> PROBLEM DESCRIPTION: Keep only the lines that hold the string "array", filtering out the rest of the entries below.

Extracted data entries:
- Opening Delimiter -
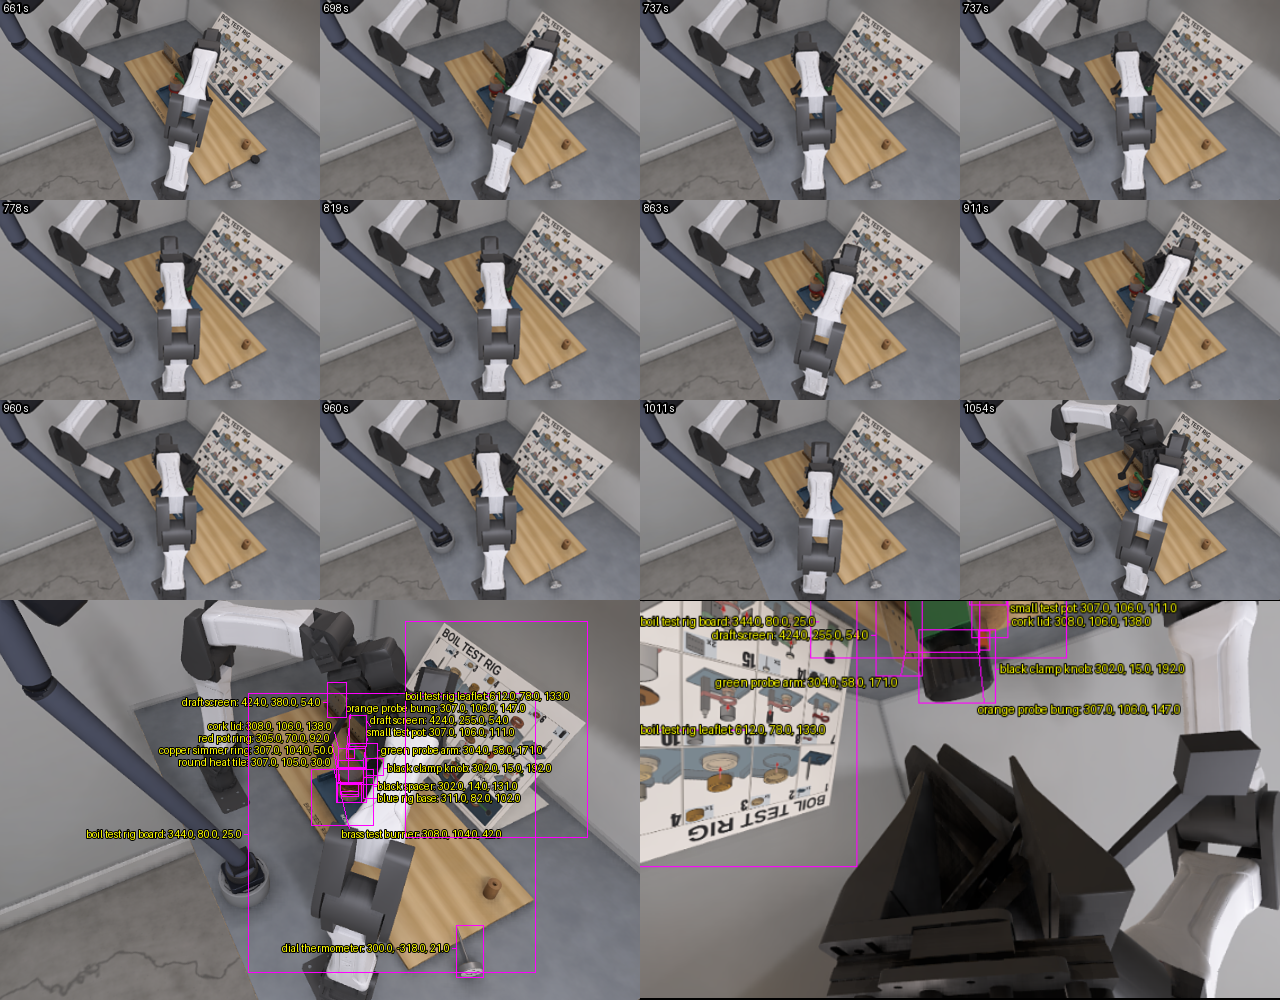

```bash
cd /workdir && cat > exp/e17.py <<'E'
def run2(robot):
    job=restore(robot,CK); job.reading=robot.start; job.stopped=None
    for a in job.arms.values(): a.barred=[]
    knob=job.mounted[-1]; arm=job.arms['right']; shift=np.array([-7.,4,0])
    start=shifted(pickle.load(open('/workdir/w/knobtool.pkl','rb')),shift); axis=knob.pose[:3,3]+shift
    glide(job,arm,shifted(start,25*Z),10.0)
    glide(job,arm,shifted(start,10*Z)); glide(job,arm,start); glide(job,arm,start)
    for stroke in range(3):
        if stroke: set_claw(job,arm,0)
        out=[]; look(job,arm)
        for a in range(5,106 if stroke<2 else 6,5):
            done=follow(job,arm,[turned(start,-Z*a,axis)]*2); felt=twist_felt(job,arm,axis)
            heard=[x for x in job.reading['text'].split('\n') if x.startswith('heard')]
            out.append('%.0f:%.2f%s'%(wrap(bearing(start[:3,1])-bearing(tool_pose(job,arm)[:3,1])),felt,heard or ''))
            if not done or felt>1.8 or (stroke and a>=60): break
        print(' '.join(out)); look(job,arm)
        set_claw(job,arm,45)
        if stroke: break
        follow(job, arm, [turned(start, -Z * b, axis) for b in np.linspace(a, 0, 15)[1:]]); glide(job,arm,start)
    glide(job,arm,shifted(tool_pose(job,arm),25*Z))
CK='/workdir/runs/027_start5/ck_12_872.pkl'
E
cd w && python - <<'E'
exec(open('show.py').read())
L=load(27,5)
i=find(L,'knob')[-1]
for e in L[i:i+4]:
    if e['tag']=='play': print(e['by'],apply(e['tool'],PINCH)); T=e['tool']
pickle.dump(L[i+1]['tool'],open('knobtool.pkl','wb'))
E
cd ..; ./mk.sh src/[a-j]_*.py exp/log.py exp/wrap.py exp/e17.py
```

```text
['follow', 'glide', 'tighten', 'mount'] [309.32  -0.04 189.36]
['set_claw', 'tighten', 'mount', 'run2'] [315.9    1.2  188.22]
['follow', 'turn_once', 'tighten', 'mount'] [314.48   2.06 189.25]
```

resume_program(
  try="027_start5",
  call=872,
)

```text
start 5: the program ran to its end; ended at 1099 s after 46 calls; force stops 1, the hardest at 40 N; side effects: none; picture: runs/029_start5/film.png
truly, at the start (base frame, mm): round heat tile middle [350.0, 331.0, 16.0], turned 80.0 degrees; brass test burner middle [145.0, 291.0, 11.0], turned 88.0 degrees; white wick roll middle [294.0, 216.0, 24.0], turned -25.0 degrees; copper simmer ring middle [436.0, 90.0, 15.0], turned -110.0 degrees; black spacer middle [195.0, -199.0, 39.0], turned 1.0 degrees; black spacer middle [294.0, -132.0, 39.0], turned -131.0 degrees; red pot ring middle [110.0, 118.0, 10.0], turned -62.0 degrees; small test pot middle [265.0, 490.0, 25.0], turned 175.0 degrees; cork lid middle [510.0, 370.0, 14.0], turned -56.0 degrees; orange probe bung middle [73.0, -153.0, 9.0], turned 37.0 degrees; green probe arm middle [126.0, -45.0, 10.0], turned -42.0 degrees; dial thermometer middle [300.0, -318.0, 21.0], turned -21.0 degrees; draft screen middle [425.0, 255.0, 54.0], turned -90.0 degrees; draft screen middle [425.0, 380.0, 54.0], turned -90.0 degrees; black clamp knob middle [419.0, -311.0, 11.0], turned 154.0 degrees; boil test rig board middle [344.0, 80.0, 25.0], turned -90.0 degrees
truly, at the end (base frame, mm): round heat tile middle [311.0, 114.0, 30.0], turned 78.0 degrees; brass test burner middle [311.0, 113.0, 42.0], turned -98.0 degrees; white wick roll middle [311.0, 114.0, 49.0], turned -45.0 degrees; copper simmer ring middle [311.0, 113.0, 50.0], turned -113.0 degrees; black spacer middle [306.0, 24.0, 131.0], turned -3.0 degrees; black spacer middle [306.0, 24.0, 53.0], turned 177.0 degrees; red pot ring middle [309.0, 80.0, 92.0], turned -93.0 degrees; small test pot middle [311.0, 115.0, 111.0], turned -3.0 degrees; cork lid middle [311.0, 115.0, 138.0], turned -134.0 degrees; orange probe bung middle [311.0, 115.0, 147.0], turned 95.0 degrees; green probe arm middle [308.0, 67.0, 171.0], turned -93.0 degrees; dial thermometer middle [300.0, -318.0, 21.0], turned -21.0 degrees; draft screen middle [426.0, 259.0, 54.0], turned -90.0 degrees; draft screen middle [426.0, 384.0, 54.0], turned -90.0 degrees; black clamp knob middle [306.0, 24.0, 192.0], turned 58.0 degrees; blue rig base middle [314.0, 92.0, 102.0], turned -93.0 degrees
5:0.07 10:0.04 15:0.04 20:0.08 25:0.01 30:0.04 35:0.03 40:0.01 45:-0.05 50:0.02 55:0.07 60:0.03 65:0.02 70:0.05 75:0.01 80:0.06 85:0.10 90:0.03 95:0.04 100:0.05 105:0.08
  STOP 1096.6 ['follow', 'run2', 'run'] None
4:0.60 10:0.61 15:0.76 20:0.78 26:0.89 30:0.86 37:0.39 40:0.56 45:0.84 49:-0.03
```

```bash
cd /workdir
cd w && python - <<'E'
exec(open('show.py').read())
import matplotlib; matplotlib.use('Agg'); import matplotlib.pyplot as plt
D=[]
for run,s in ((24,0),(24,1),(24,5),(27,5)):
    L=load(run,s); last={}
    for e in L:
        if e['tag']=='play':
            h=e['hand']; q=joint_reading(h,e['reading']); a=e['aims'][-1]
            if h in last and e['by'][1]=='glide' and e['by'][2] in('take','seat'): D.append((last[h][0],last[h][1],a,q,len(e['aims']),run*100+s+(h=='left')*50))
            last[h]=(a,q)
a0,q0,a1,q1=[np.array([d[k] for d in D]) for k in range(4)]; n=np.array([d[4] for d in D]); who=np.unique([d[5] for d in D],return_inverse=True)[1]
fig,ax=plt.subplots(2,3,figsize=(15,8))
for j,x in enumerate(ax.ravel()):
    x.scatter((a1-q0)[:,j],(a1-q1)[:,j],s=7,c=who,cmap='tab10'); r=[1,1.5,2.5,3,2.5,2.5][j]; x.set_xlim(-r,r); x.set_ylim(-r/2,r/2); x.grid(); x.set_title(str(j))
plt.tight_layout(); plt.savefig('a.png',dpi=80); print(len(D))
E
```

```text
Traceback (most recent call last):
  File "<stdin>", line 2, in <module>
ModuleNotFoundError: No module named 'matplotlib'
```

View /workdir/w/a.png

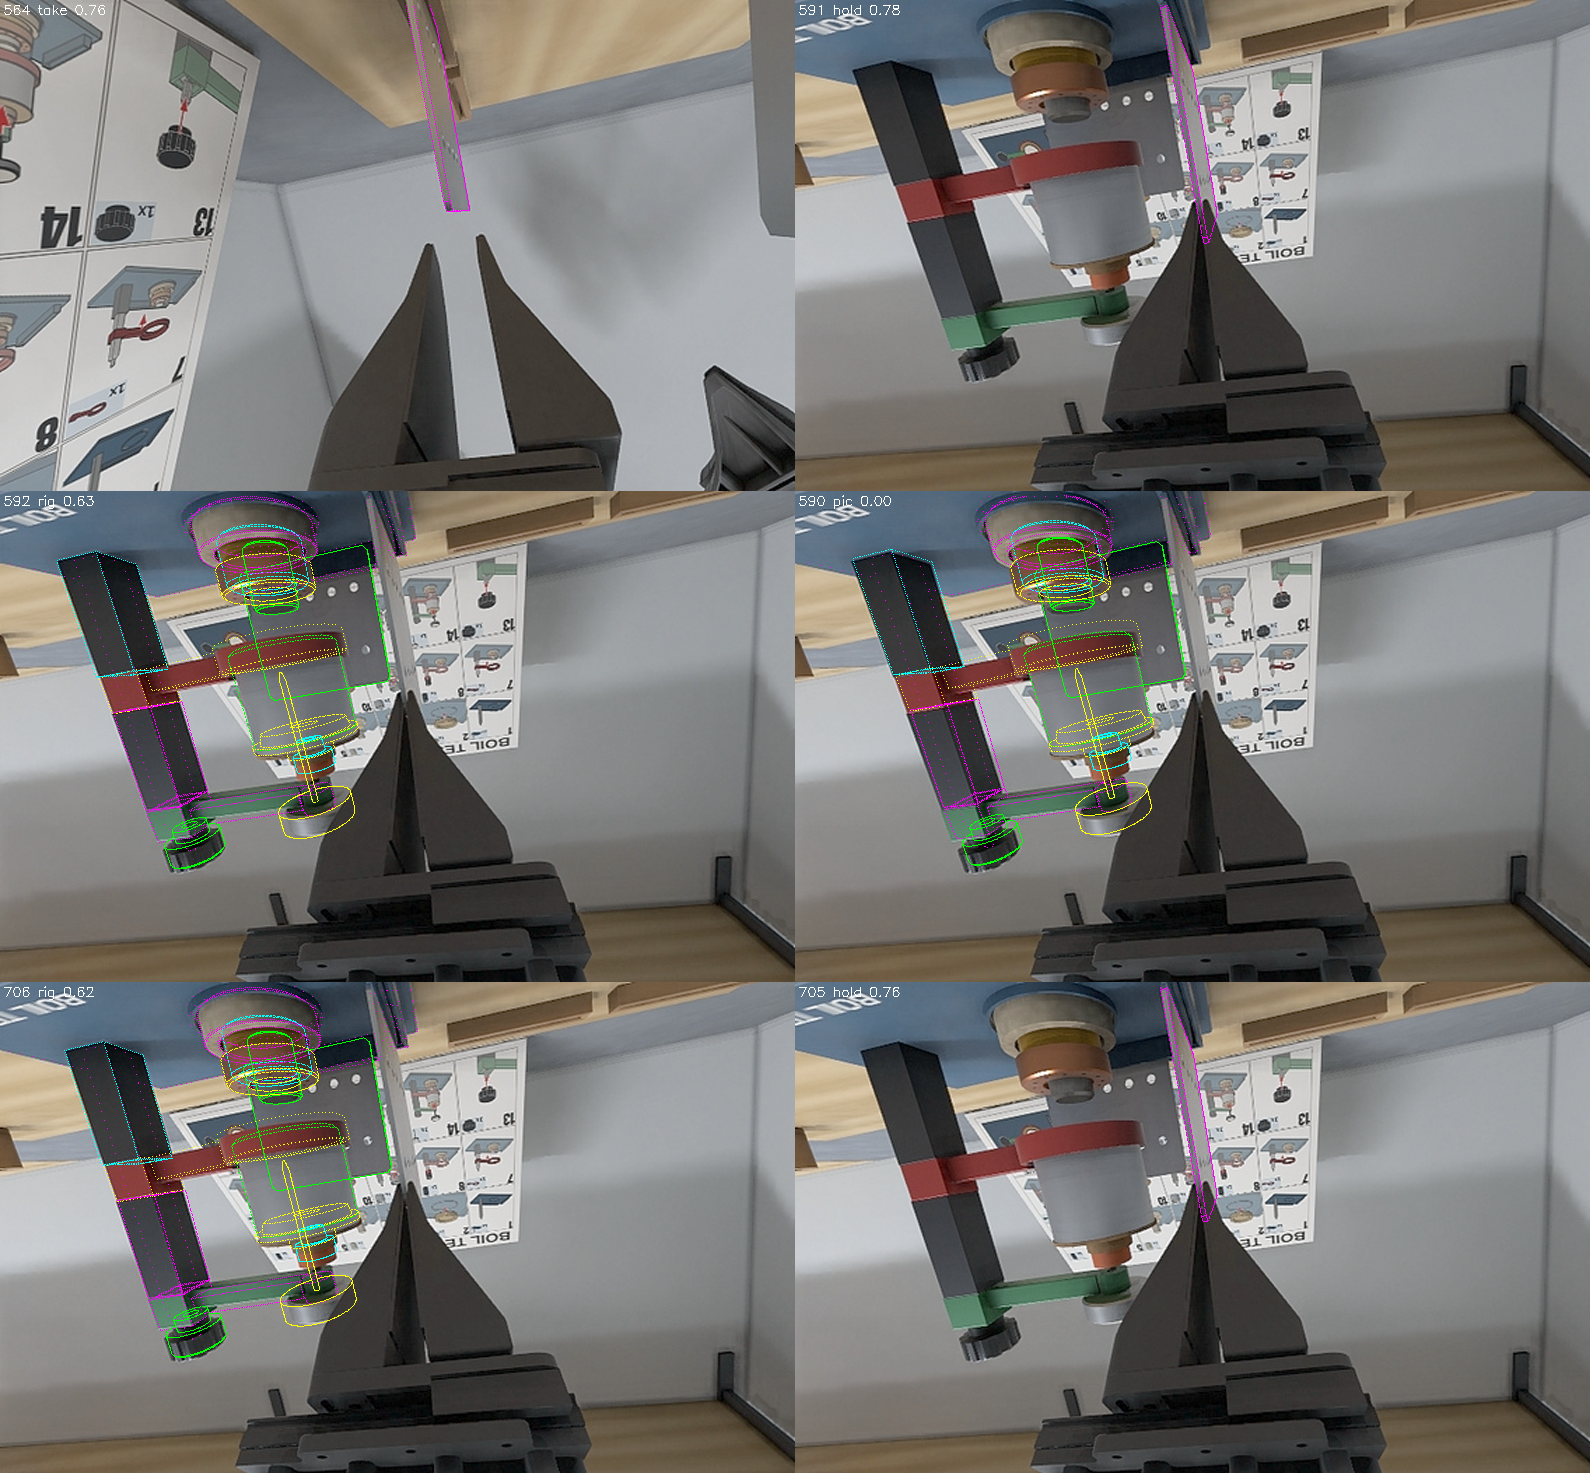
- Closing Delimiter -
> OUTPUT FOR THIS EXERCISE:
    knob=job.mounted[-1]; arm=job.arms['right']; shift=np.array([-7.,4,0])
a0,q0,a1,q1=[np.array([d[k] for d in D]) for k in range(4)]; n=np.array([d[4] for d in D]); who=np.unique([d[5] for d in D],return_inverse=True)[1]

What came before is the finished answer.